Serves 2

This is Maurizio’s version of the very popular Tagliata found all over Italy.







 
Tagliata di Manzo ai Funghi

30 ml/ 2 tablespoons extra virgin
  olive oil
15 grams/1 tablespoons butter
1 large shallot, finely diced
1 medium onion, diced
10 grams/ 1 teaspoon green
  peppercorns
10 grams/ 1 teaspoon parsley,
  chopped
5 grams/ ½ teaspoon salt
50 grams/ ¼ cup white mushrooms,
  coarsely chopped
50 grams/ ¼ cup brown
  mushrooms, coarsely chopped
10 grams/ 2 teaspoons dry porcini
  mushrooms, soaking in a cup of hot
  water
125 ml/ ½ cup white wine
15 grams/ 1 tablespoon Dijon or
  other good quality mustard
30 ml/ 2 tablespoons heavy cream
30 ml/ 2 tablespoons Cognac
400 grams/ 10 ounces beef striploin
10 grams/ 1 teaspoon fresh parsley,
  chopped fine
4 shiitake mushrooms sliced very
  thinly

 

         If using canned green peppercorns, strain them and crush about one half of them with a heavy knife. Set aside. Soak the porcini mushrooms for about 20 minutes, then strain. Set aside.
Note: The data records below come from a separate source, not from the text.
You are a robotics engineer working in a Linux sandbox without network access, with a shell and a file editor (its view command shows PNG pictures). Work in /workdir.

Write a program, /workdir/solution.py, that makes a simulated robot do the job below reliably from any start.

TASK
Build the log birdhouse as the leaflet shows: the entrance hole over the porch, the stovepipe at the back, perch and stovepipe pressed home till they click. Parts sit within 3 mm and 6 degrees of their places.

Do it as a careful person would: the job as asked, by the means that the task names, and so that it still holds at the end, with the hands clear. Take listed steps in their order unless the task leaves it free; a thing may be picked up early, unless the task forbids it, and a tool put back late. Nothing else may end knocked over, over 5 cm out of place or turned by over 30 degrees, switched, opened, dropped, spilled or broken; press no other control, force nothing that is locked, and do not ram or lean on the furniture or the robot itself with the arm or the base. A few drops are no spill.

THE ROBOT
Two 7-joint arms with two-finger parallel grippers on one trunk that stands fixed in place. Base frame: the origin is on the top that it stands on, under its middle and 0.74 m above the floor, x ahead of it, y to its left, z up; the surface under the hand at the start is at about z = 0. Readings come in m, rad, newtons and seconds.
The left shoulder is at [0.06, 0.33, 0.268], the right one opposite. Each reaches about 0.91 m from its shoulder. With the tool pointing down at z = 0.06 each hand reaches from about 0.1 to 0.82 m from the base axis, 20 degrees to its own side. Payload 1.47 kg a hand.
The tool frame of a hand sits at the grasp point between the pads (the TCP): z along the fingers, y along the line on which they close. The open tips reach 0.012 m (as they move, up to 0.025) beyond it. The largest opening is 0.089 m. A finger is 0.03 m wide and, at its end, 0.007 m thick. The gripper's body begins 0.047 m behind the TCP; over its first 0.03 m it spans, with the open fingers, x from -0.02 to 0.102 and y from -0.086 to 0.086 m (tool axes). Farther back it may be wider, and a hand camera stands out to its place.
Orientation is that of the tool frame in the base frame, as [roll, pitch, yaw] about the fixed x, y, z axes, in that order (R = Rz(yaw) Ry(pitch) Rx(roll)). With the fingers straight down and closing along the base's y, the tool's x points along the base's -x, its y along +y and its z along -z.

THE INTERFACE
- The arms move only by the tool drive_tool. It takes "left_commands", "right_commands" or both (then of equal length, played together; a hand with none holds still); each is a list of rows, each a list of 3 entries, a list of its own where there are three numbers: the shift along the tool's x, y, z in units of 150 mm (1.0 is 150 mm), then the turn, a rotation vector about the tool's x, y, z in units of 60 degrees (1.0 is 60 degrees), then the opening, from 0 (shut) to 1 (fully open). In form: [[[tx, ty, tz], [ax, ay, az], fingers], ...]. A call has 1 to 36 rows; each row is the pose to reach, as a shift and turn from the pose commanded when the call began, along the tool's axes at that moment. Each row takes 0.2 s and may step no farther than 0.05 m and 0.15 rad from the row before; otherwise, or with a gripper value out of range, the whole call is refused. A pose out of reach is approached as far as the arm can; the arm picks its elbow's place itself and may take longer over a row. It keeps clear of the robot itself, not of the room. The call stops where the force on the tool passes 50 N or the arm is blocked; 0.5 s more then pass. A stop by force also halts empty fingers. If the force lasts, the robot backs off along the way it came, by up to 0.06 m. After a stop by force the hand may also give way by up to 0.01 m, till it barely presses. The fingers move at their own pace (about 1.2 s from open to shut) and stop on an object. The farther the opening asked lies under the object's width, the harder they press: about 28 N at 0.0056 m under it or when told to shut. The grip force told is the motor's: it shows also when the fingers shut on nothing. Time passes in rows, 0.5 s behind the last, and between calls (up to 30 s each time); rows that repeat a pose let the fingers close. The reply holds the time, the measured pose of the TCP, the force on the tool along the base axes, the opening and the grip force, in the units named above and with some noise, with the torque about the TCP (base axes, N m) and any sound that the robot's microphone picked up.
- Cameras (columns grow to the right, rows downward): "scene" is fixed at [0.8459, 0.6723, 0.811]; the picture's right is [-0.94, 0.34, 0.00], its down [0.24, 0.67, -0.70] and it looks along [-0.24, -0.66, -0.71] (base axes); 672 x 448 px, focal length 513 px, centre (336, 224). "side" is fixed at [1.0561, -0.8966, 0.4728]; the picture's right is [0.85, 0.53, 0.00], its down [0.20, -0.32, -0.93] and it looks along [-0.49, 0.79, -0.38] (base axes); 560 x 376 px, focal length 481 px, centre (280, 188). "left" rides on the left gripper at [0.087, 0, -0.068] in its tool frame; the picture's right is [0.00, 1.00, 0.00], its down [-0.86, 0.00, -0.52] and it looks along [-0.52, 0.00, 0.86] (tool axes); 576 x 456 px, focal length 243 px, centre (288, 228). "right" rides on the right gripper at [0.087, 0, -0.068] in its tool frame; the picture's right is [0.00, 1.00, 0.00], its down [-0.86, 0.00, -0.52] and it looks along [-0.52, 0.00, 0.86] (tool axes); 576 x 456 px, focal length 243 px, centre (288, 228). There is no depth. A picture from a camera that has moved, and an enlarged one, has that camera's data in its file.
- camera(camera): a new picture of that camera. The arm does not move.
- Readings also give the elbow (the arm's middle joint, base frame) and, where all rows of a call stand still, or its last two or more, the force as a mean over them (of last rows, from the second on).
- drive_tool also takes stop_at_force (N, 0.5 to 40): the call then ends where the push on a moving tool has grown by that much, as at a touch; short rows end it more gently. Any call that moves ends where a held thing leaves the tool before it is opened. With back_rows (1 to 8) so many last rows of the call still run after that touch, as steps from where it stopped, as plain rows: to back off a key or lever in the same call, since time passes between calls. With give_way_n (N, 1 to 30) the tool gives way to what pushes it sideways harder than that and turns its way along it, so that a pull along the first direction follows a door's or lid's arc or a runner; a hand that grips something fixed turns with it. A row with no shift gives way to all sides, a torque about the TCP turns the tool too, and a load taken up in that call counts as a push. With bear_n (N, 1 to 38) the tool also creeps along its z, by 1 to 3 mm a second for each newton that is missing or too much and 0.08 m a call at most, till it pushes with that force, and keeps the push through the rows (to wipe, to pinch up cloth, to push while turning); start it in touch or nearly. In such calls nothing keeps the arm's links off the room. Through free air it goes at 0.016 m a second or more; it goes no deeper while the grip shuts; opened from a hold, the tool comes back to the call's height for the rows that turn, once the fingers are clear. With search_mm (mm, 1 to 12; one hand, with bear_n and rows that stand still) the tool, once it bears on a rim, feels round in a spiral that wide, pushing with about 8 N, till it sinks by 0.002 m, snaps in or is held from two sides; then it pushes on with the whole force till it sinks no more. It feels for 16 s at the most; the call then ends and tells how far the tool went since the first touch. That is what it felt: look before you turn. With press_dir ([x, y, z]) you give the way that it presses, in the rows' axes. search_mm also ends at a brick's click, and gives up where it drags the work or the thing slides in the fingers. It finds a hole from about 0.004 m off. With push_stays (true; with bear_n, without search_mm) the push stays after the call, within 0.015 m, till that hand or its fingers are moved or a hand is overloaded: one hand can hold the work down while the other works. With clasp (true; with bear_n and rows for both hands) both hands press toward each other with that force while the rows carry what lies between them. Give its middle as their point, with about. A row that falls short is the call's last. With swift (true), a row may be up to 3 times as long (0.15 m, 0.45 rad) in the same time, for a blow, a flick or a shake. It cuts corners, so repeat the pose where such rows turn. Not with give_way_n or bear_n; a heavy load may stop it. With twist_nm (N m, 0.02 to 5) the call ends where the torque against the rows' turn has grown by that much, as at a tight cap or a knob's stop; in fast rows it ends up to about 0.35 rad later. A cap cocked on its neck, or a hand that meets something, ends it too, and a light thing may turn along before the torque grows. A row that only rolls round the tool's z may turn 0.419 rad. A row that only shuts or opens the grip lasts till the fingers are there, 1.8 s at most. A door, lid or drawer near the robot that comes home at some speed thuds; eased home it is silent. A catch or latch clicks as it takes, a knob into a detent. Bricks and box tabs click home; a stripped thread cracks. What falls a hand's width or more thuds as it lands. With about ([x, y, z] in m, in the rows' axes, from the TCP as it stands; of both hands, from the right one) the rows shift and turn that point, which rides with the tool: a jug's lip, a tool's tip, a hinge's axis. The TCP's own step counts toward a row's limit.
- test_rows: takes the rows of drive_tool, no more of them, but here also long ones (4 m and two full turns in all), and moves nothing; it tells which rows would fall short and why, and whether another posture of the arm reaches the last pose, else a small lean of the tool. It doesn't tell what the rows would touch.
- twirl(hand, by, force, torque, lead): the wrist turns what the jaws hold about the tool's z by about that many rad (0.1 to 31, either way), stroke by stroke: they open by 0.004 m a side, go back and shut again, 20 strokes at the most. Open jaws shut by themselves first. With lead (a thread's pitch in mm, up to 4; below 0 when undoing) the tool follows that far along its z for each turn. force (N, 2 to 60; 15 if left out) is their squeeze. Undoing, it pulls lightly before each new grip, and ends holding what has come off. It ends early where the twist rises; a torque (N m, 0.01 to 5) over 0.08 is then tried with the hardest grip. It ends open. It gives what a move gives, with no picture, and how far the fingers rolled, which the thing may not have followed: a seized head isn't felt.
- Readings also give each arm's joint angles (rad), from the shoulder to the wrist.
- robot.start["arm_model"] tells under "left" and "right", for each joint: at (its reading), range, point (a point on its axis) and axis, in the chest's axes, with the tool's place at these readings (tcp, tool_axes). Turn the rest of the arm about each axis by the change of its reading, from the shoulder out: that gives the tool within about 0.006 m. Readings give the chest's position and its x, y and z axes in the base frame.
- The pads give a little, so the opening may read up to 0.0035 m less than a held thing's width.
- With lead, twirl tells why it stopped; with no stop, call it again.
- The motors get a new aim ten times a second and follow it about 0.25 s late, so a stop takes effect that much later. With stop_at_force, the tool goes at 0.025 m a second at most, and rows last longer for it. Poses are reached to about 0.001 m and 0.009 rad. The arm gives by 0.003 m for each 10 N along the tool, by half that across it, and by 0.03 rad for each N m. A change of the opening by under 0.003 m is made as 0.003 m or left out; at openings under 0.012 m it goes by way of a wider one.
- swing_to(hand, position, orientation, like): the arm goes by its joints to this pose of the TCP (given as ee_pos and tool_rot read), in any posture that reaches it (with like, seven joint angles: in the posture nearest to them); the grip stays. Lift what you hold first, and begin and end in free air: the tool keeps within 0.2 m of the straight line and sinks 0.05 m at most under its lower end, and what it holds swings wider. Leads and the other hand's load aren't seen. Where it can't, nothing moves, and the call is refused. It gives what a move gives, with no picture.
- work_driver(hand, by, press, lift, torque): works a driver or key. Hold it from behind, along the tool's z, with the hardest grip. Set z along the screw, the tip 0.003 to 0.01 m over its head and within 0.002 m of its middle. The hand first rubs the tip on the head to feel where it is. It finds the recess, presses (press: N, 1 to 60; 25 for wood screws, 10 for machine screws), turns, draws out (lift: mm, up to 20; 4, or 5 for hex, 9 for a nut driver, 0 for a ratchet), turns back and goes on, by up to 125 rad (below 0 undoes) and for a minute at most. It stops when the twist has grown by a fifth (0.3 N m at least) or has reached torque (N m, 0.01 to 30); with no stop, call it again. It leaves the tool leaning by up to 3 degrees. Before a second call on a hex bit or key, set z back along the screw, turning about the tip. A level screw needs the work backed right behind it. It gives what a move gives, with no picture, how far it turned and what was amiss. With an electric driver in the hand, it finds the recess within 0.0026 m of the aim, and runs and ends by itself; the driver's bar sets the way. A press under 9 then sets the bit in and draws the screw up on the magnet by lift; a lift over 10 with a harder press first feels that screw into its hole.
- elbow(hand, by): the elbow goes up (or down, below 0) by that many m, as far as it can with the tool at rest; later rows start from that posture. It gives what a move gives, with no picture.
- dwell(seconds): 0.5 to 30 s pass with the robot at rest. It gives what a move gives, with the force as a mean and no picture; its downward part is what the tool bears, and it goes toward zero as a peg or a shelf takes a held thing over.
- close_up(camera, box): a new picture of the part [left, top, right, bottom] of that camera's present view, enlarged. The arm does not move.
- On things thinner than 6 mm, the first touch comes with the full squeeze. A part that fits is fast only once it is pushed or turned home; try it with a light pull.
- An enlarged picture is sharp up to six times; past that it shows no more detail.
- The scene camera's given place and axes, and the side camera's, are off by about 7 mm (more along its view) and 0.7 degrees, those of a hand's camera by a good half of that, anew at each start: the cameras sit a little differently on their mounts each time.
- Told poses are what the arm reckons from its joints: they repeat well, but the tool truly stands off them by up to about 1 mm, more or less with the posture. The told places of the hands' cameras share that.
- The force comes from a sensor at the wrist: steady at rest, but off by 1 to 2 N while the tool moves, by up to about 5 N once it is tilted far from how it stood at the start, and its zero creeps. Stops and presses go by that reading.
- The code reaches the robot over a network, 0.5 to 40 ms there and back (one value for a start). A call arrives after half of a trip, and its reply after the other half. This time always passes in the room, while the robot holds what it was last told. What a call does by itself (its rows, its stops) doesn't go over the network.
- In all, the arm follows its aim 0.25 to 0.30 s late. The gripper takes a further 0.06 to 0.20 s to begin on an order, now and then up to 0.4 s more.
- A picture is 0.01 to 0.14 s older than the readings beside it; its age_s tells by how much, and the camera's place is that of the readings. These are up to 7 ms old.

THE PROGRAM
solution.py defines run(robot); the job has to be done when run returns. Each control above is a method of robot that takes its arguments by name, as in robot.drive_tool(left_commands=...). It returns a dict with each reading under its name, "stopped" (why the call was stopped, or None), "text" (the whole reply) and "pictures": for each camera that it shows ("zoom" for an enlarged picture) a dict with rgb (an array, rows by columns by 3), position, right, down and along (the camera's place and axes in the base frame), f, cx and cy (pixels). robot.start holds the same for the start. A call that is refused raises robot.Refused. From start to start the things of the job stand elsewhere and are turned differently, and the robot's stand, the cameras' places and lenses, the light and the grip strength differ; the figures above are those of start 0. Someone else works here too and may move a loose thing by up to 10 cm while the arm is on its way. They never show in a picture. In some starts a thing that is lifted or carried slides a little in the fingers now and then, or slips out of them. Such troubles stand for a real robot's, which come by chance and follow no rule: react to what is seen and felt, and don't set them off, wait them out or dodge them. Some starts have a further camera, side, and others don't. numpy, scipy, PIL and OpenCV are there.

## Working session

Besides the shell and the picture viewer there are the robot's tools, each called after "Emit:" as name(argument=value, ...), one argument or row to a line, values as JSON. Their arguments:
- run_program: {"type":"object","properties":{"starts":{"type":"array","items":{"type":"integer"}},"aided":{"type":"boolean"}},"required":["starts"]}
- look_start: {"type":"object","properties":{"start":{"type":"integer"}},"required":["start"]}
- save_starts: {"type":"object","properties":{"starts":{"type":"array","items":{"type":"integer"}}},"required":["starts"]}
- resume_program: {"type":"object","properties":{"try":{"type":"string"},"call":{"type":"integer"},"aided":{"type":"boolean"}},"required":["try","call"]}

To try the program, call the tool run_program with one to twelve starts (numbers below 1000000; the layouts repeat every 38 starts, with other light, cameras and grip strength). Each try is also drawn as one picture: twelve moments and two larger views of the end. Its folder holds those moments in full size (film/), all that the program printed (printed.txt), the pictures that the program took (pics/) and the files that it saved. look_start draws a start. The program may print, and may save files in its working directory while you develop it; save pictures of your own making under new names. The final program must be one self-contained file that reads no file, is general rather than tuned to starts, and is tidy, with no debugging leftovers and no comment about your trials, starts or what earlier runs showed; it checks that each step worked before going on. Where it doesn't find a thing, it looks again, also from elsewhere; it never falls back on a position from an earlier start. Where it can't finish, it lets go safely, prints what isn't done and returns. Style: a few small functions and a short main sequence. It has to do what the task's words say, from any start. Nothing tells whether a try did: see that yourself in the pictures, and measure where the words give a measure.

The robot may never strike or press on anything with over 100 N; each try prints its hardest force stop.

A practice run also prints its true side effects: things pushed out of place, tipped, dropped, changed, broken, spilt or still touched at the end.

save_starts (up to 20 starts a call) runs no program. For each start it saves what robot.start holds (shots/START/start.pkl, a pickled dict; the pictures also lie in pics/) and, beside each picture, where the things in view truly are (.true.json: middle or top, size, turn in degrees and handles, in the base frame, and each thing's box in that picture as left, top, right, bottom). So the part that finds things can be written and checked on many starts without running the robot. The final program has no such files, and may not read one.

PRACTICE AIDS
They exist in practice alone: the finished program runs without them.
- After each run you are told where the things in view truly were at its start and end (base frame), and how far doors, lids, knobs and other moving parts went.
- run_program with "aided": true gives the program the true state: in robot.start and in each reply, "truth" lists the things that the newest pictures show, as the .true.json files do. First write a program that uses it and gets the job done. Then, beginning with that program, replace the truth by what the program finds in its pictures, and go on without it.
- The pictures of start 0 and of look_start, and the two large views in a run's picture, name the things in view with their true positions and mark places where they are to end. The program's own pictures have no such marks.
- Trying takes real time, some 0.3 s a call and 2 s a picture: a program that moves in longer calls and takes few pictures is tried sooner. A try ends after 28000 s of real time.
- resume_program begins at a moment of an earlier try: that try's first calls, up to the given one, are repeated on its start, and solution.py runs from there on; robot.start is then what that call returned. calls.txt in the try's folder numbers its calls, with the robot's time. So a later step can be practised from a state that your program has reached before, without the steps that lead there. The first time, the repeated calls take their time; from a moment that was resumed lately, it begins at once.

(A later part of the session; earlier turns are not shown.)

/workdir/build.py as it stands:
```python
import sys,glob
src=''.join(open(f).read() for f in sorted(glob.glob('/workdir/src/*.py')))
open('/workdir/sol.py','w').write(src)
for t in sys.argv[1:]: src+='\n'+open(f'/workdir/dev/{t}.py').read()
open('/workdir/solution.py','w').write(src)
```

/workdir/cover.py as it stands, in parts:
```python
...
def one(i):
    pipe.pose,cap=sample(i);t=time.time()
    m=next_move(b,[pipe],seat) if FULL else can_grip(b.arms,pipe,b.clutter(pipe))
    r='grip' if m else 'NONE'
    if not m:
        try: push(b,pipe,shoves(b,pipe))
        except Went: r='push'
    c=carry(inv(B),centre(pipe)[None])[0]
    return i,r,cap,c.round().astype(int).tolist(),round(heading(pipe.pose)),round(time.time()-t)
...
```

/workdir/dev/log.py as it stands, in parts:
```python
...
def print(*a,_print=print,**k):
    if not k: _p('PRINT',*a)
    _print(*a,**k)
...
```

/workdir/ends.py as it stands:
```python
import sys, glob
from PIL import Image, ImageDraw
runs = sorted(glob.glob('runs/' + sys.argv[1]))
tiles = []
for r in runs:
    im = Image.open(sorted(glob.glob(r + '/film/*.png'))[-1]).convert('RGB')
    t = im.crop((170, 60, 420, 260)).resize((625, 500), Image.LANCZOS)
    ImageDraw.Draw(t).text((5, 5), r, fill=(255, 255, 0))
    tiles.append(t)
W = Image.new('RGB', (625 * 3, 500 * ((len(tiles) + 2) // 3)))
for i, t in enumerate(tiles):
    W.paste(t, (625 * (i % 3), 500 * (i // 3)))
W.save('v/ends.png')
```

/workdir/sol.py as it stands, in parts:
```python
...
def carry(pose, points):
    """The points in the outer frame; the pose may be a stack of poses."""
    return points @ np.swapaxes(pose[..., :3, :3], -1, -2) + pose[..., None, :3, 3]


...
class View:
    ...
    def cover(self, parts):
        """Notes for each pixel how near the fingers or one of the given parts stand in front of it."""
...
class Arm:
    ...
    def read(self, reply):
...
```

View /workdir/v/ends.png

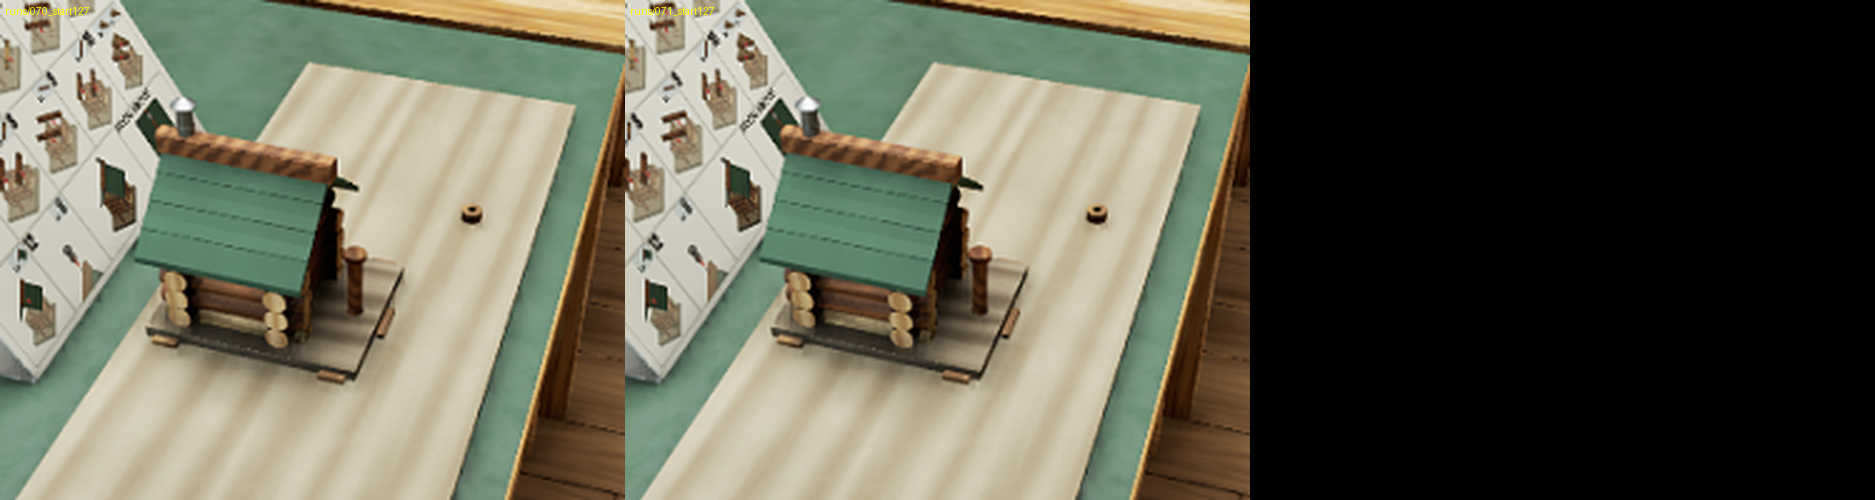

          Heat a medium heavy-bottomed sauté pan until hot. Add the butter and olive oil, then stir in the shallot and onion. Cook for one minute, then add the white, brown and porcini mushrooms to the pan. Add the peppercorns, salt and parsley and cook 4-5 minutes. Turn up the heat and add the white wine stirring until the wine evaporates. Reduce the heat and add the mustard and cream and stir slowly until smooth and creamy. Add the steak to the sauce and cook to your preference. Remove from the pan and slice thinly on the diagonal. Place on a warm serving platter.

         Turn up the heat under the sauce and bring almost to the boil add the Cognac and stir until it flames. Carefully pour the flaming sauce over the steak. Garnish with the parsley and sliced shiitake mushrooms.